Starring: Simone Young
Distributor: Sharmill Films
Runtime: 89 mins. Reviewed in Feb 2023
Reviewer: Fr Peter Malone msc
Australia’s Simone Young has been an international orchestra conductor for several decades, a pioneer for women conductors. A portrait and a tribute.
Simone Young is a well-known name in the music world – an international conductor, a woman who broke the glass ceiling in terms of women conductors, an Australian achiever whose talent is appreciated worldwide. But, it is said that life was not meant to be easy, and Simone Young’s career path was not always an easy road.
The title is ironically enjoyable. Simone Young has a pitch-perfect ear and associates colours with the notes she hears. She has a detailed knowledge of so many scores and so many operas (Mahler, Bruckner, Wagner, Verdi, Benjamin Britten . . . Her appreciation of techniques and sensitivities in performance are extensively treated in this interesting and entertaining documentary.
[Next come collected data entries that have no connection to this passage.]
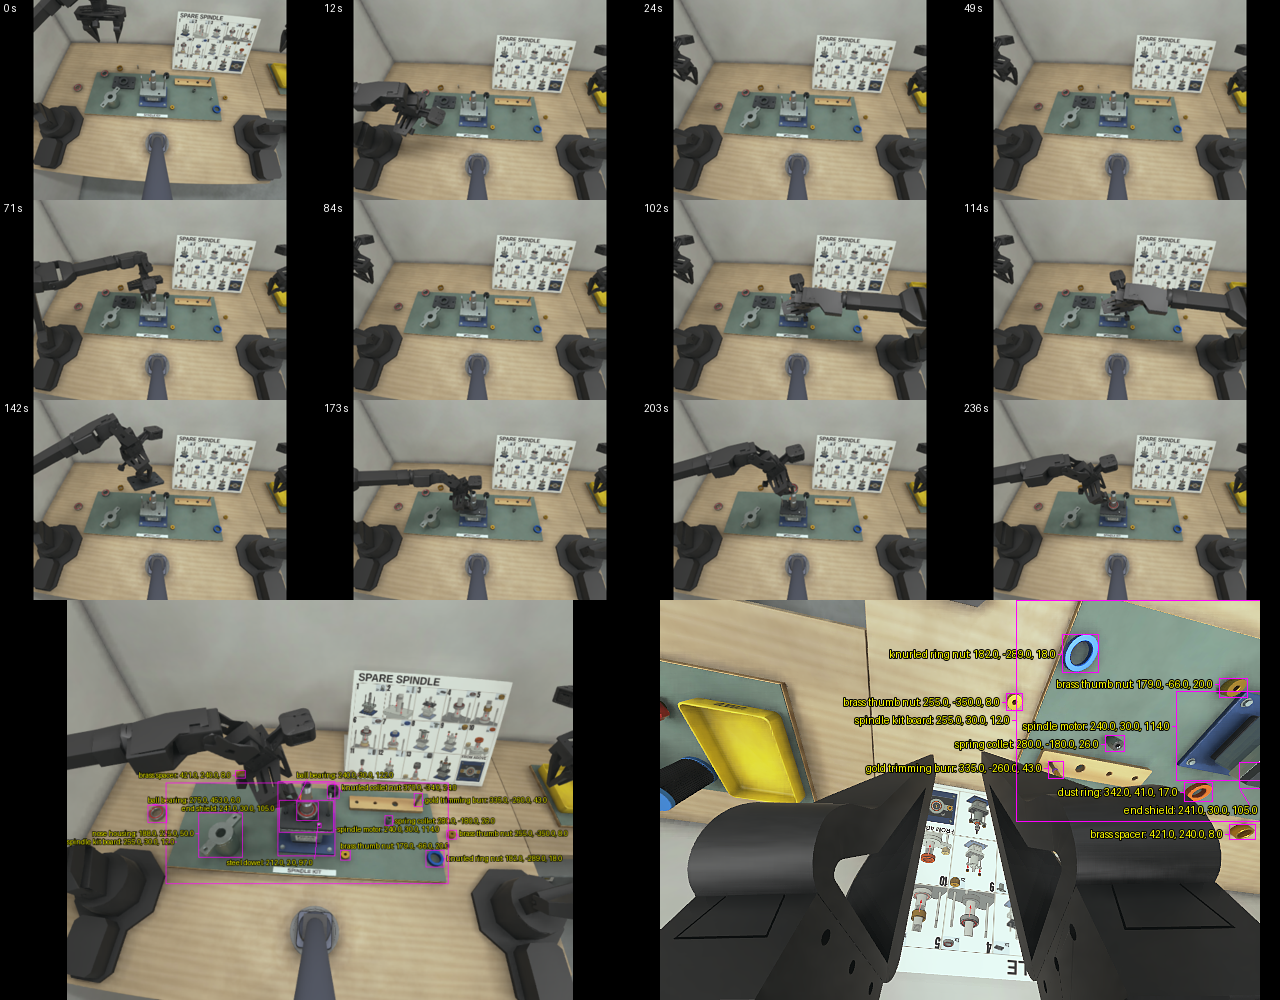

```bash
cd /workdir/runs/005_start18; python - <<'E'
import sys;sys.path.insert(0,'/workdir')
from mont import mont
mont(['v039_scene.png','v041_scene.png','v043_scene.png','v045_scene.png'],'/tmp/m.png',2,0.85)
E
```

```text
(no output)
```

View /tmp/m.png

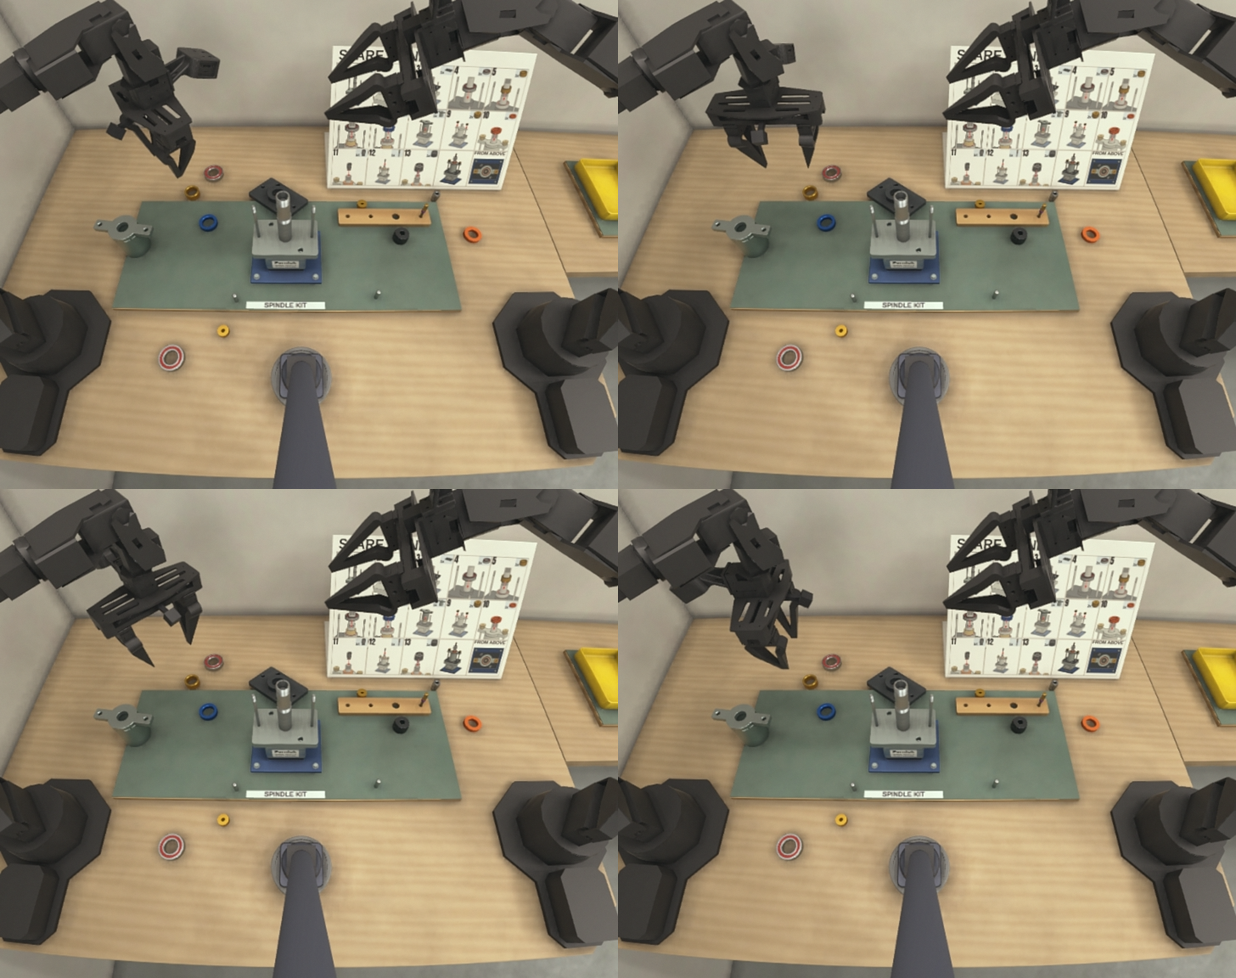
But, with hard experiences, in Europe, in Australia, especially her sacking in Sydney, in 2001, experience has taught her to know the score.
Audiences who have seen Cate Blanchett as the conductor, Lydia Tar, found that the world of orchestras and, especially, conductors, was opened up in more detail than they might have imagined. Tar was the fictional version of enormous talent, complicated personal life, demonstration of abilities and exercise of power. To that extent, the life of Simone Young is something of a relief.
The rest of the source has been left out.